Отвергнув претензии Лебедева к Гези и Михайловскому («статьи не только отнюдь не выдаются в ряду других, помещённых в той же книге, особенною тенденциозностью, но, напротив, настолько слабы в этом отношении, что заявление о них следует оставить без последствий»), он перенаправил внимание присутствующих: «в том же нумере издания в целом ряде других статей неприязненное и даже более – явно враждебное отношение редакции ко всем без исключения правительственным мероприятиям и ко всем органам правительственной власти высказывается так рельефно, что статьи эти не могут и не должны быть оставлены без серьёзного внимания со стороны цензурного ведомства».
При этом Скуратов предъявил письменные отрицательные отзывы на одиннадцать публикаций журнала (половину всех материалов номера!), включая рассказ Салтыкова «Больное место». Энгельгардта, выступавшего в номере с очередным письмом «Из деревни», Скуратов назвал противником «всяких чиновничьих мероприятий, касающихся внутренней жизни народа», а для «Внутреннего обозрения» Елисеева потребовал «немедленного взыскания». Скуратова страстно поддержал уже известный нам бывший лицеист и сладострастный рязанский губернатор Пётр Дмитриевич Стремоухов. Выказывая тонкий художественный вкус и предусмотрительность, он не стал придираться к двум сочинениям Салтыкова, напечатанным в номере, но потребовал за публикации Энгельгардта, Елисеева и статью экономиста Черняева «Соляной налог с финансовой точки зрения» объявить «Отечественным запискам» первое предостережение.
Хотя полной поддержки бдительные цензоры не получили, в том числе и от председателя Санкт-Петербургского цензурного комитета, тайного советника Александра Григорьевича Петрова, всё же большинством при согласии тогдашнего министра внутренних дел Льва Макова решение было принято, а император его одобрил.
В этой истории есть и другие любопытные детали. В частности, Маков через несколько лет застрелится только лишь на основании подозрений его в коррупции, а рассказ Салтыкова «Больное место», ныне затерявшийся среди его более знаменитых сочинений, тогда же был высоко оценён многими критиками как мастерски написанная психологическая проза.

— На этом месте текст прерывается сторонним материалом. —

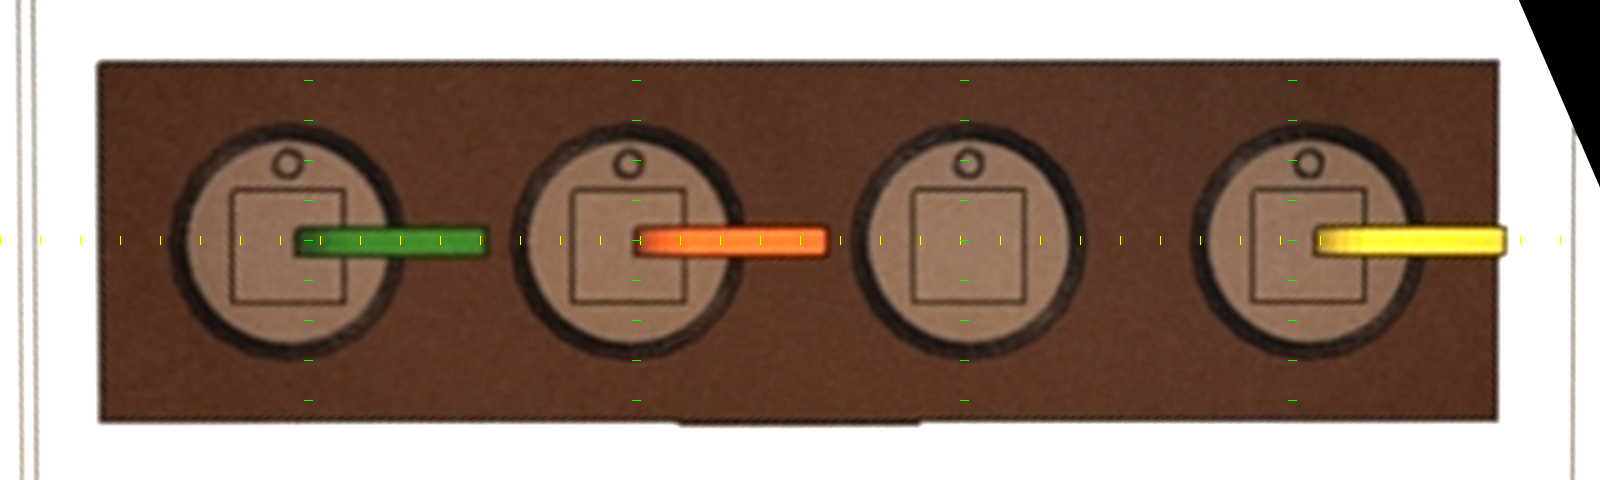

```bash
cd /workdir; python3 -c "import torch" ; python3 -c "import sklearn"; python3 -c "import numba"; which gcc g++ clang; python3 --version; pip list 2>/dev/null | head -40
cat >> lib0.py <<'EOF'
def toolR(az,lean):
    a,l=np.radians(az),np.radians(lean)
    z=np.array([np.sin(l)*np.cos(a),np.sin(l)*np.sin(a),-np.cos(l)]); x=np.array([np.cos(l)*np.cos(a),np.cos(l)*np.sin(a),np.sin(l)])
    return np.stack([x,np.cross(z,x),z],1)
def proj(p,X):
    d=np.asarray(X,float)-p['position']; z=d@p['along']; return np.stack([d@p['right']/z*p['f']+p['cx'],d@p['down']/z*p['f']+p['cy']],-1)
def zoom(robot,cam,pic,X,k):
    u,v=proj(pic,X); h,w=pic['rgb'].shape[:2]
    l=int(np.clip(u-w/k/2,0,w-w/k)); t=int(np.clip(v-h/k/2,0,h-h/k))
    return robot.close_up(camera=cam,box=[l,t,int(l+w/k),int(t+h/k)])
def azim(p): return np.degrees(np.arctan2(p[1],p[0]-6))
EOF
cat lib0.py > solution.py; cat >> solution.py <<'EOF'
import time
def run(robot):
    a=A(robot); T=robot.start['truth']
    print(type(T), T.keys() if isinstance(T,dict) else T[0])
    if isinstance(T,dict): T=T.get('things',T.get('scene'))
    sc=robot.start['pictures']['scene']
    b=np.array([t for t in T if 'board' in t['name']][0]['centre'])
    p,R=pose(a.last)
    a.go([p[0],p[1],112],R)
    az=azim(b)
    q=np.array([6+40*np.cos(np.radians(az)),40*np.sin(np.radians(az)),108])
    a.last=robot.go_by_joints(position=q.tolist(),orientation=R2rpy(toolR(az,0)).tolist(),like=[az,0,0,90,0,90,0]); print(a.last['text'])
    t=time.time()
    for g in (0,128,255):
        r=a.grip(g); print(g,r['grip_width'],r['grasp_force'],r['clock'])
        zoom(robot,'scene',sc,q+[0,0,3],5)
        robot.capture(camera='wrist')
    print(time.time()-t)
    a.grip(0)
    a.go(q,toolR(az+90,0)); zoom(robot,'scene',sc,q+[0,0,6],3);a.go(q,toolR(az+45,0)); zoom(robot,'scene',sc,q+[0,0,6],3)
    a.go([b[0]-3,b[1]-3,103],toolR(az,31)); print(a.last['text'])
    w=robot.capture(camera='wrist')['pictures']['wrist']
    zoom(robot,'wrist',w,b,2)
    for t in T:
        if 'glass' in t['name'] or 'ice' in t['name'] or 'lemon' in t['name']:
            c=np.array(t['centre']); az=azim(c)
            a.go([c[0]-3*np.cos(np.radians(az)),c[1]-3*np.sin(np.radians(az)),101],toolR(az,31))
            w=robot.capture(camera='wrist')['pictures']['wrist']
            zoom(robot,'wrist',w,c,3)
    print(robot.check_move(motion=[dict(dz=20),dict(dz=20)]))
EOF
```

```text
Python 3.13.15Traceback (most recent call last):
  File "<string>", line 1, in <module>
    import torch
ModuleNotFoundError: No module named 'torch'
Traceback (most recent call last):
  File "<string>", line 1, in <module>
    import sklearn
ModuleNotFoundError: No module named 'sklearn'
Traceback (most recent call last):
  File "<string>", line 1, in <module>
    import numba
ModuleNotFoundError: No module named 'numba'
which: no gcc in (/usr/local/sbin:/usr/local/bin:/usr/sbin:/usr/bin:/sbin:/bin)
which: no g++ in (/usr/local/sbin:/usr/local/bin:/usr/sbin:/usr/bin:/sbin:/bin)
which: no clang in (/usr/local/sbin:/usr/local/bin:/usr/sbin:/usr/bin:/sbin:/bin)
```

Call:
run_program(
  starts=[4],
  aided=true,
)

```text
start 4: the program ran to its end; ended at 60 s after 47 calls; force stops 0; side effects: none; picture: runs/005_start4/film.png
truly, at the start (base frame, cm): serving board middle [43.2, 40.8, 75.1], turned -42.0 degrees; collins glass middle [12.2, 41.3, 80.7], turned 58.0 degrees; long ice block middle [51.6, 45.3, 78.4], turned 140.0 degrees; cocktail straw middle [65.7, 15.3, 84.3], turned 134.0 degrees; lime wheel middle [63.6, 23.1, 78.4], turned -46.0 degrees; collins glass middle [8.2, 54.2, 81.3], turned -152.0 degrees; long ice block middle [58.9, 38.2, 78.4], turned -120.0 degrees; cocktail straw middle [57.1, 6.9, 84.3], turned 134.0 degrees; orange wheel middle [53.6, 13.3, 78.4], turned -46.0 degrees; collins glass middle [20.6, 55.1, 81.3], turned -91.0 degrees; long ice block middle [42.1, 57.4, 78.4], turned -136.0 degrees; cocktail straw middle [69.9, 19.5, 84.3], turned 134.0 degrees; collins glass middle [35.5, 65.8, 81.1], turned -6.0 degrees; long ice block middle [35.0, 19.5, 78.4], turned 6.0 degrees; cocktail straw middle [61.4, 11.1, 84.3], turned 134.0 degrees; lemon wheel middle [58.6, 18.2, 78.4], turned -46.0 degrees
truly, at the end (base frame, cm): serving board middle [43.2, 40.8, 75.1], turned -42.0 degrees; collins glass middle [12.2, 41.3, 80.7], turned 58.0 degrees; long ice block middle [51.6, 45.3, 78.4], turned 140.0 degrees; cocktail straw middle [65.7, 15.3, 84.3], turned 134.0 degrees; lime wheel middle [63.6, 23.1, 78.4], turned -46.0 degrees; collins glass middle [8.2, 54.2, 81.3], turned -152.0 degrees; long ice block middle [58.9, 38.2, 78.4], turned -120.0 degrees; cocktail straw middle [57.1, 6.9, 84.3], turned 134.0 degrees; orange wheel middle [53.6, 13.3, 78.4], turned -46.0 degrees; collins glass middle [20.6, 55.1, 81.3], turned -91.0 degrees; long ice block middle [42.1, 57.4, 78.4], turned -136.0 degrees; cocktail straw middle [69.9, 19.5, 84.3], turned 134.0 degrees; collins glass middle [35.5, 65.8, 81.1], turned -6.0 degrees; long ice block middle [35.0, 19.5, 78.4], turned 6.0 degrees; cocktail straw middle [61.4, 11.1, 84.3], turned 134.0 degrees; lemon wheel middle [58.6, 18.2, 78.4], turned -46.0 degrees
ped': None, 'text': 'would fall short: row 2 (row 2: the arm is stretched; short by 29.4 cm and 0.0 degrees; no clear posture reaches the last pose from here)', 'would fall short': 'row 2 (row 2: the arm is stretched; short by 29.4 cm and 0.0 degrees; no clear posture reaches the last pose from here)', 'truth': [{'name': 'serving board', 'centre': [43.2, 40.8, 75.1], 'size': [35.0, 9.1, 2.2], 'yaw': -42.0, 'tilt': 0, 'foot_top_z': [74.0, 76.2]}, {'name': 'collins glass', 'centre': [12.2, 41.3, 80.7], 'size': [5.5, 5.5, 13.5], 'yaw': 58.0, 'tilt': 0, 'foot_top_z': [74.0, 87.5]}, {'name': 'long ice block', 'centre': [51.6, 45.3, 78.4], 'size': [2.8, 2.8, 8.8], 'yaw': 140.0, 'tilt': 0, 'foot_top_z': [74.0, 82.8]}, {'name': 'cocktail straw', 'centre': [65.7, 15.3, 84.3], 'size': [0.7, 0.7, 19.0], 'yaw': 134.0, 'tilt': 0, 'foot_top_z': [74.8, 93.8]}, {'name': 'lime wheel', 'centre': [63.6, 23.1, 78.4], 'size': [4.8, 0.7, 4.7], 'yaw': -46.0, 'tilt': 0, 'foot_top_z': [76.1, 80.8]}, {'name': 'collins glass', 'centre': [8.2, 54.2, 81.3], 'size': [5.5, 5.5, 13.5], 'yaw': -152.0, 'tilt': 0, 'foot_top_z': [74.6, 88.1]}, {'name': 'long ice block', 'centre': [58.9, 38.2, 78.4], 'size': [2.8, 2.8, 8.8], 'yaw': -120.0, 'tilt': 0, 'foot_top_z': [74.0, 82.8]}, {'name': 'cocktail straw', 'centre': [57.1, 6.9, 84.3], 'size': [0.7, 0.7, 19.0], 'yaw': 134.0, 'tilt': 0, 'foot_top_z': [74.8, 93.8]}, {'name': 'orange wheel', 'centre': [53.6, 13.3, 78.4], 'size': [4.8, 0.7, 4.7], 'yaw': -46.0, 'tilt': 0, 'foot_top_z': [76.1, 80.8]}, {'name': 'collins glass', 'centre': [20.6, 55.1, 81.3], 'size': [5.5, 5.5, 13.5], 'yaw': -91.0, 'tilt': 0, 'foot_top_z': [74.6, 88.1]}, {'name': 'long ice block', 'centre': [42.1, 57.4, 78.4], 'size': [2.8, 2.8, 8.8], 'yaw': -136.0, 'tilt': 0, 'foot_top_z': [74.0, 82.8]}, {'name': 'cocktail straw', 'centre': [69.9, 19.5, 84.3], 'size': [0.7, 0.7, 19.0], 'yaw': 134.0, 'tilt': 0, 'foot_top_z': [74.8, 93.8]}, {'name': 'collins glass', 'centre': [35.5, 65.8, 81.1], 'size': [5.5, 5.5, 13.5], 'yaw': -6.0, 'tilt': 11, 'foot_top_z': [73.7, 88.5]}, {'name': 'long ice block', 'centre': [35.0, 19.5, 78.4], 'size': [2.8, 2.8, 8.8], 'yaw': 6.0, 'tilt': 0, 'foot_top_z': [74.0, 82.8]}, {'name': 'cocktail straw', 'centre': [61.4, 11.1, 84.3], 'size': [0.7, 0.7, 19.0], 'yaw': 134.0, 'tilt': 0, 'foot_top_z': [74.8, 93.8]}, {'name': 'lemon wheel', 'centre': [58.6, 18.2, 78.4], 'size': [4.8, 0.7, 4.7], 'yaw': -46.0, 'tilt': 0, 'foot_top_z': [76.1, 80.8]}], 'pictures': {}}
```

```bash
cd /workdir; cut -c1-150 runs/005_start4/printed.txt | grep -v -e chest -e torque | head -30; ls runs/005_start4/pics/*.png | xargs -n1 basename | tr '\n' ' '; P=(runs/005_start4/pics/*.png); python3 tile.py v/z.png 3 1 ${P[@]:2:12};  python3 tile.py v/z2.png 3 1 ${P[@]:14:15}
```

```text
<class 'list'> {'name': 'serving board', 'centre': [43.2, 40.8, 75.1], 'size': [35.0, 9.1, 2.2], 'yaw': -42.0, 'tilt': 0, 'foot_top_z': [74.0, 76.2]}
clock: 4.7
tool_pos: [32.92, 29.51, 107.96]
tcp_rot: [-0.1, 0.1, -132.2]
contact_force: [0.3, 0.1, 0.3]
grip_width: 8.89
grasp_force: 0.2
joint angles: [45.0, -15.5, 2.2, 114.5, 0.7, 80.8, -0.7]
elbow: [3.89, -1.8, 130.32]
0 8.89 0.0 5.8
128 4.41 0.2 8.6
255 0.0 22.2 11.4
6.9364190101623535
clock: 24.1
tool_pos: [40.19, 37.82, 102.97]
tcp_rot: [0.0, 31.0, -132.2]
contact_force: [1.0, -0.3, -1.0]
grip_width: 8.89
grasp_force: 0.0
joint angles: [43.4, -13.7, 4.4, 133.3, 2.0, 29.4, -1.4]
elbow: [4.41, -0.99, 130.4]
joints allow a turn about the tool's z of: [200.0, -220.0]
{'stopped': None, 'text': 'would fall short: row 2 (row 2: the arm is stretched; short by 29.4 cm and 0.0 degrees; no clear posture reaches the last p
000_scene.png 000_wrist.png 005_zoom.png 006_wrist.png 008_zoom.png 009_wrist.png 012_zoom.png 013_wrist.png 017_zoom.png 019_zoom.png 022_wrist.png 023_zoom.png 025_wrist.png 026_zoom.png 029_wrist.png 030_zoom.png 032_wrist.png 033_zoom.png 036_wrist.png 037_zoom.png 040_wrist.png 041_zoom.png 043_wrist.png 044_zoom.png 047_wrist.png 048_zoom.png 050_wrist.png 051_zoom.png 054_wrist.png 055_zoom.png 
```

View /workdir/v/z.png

Надо сказать, что заработать подобным образом следующие предостережения «Отечественные записки» могли довольно скоро: Салтыков вёл журнал смело, стараясь, чтобы издание после смерти Некрасова не потеряло ни подписчиков, ни лица. Но, к счастью, профилактические наезды с пагубными последствиями на несколько лет были прекращены. Хотя эксцессы бывали: так, в сентябре того же 1879 года была арестована сентябрьская книжка журнала: был вырезан лист из главы «Finis Монрепо» и половина главы из очерка, входящего в цикл «Круглый год».